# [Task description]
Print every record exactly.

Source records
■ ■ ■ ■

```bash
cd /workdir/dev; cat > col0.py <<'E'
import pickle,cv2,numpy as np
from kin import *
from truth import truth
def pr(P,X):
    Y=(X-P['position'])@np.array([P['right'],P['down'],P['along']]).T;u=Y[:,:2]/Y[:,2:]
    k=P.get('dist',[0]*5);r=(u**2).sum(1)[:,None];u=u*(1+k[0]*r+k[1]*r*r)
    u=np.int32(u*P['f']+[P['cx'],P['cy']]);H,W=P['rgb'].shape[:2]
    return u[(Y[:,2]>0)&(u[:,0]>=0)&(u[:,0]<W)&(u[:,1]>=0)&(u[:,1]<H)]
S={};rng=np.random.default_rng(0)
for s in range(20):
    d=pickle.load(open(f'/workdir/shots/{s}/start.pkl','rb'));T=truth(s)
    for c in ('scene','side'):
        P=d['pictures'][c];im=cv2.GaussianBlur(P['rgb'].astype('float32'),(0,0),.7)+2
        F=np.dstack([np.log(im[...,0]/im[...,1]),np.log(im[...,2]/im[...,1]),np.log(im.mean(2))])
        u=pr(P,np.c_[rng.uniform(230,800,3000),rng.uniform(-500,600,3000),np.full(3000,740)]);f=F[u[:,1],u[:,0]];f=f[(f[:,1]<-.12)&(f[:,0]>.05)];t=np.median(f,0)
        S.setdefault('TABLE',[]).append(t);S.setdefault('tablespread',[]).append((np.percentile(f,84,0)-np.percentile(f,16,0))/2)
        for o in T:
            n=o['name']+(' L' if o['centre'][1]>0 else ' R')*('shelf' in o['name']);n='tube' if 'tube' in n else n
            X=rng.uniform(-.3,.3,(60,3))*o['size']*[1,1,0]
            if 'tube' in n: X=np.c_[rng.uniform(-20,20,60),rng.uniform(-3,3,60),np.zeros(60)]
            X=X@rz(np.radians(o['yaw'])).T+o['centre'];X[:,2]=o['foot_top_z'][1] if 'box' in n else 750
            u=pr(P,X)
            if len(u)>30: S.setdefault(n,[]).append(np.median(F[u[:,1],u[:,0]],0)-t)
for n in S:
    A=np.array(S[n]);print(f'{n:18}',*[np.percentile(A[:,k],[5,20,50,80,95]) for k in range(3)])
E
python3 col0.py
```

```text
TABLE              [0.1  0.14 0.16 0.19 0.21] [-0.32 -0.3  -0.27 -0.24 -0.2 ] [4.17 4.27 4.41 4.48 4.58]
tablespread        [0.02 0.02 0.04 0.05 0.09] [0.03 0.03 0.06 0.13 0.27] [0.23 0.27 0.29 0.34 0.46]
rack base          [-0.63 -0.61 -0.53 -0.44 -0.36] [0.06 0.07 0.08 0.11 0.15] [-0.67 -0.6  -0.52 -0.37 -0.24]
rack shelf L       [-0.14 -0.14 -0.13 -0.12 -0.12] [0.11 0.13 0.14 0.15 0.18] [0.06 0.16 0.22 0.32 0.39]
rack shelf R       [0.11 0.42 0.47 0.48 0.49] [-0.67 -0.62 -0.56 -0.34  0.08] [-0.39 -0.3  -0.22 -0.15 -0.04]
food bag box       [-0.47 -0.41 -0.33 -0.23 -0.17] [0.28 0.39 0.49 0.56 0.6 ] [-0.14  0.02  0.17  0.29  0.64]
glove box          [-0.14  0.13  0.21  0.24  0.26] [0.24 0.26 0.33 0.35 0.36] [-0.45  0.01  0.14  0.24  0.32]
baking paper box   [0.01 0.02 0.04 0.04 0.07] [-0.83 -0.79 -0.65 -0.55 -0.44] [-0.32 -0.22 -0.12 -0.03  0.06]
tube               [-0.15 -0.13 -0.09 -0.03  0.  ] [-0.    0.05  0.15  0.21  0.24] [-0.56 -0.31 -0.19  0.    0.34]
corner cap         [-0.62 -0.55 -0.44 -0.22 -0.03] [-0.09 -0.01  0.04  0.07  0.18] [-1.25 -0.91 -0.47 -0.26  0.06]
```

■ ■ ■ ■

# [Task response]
```bash
cd /workdir/dev; cat > col0.py <<'E'
import pickle,cv2,numpy as np
from kin import *
from truth import truth
def pr(P,X):
    Y=(X-P['position'])@np.array([P['right'],P['down'],P['along']]).T;u=Y[:,:2]/Y[:,2:]
    k=P.get('dist',[0]*5);r=(u**2).sum(1)[:,None];u=u*(1+k[0]*r+k[1]*r*r)
    u=np.int32(u*P['f']+[P['cx'],P['cy']]);H,W=P['rgb'].shape[:2]
    return u[(Y[:,2]>0)&(u[:,0]>=0)&(u[:,0]<W)&(u[:,1]>=0)&(u[:,1]<H)]
S={};rng=np.random.default_rng(0)
for s in range(20):
    d=pickle.load(open(f'/workdir/shots/{s}/start.pkl','rb'));T=truth(s)
    for c in ('scene','side'):
        P=d['pictures'][c];im=cv2.GaussianBlur(P['rgb'].astype('float32'),(0,0),.7)+2
        F=np.dstack([np.log(im[...,0]/im[...,1]),np.log(im[...,2]/im[...,1]),np.log(im.mean(2))])
        u=pr(P,np.c_[rng.uniform(230,800,3000),rng.uniform(-500,600,3000),np.full(3000,740)]);f=F[u[:,1],u[:,0]];f=f[(f[:,1]<-.12)&(f[:,0]>.05)];t=np.median(f,0)
        S.setdefault('TABLE',[]).append(t);S.setdefault('tablespread',[]).append((np.percentile(f,84,0)-np.percentile(f,16,0))/2)
        for o in T:
            n=o['name']+(' L' if o['centre'][1]>0 else ' R')*('shelf' in o['name']);n='tube' if 'tube' in n else n
            X=rng.uniform(-.3,.3,(60,3))*o['size']*[1,1,0]
            if 'tube' in n: X=np.c_[rng.uniform(-20,20,60),rng.uniform(-3,3,60),np.zeros(60)]
            X=X@rz(np.radians(o['yaw'])).T+o['centre'];X[:,2]=o['foot_top_z'][1] if 'box' in n else 750
            u=pr(P,X)
            if len(u)>30: S.setdefault(n,[]).append(np.median(F[u[:,1],u[:,0]],0)-t)
for n in S:
    A=np.array(S[n]);print(f'{n:18}',*[np.percentile(A[:,k],[5,20,50,80,95]) for k in range(3)])
E
python3 col0.py
```

```text
TABLE              [0.1  0.14 0.16 0.19 0.21] [-0.32 -0.3  -0.27 -0.24 -0.2 ] [4.17 4.27 4.41 4.48 4.58]
tablespread        [0.02 0.02 0.04 0.05 0.09] [0.03 0.03 0.06 0.13 0.27] [0.23 0.27 0.29 0.34 0.46]
rack base          [-0.63 -0.61 -0.53 -0.44 -0.36] [0.06 0.07 0.08 0.11 0.15] [-0.67 -0.6  -0.52 -0.37 -0.24]
rack shelf L       [-0.14 -0.14 -0.13 -0.12 -0.12] [0.11 0.13 0.14 0.15 0.18] [0.06 0.16 0.22 0.32 0.39]
rack shelf R       [0.11 0.42 0.47 0.48 0.49] [-0.67 -0.62 -0.56 -0.34  0.08] [-0.39 -0.3  -0.22 -0.15 -0.04]
food bag box       [-0.47 -0.41 -0.33 -0.23 -0.17] [0.28 0.39 0.49 0.56 0.6 ] [-0.14  0.02  0.17  0.29  0.64]
glove box          [-0.14  0.13  0.21  0.24  0.26] [0.24 0.26 0.33 0.35 0.36] [-0.45  0.01  0.14  0.24  0.32]
baking paper box   [0.01 0.02 0.04 0.04 0.07] [-0.83 -0.79 -0.65 -0.55 -0.44] [-0.32 -0.22 -0.12 -0.03  0.06]
tube               [-0.15 -0.13 -0.09 -0.03  0.  ] [-0.    0.05  0.15  0.21  0.24] [-0.56 -0.31 -0.19  0.    0.34]
corner cap         [-0.62 -0.55 -0.44 -0.22 -0.03] [-0.09 -0.01  0.04  0.07  0.18] [-1.25 -0.91 -0.47 -0.26  0.06]
```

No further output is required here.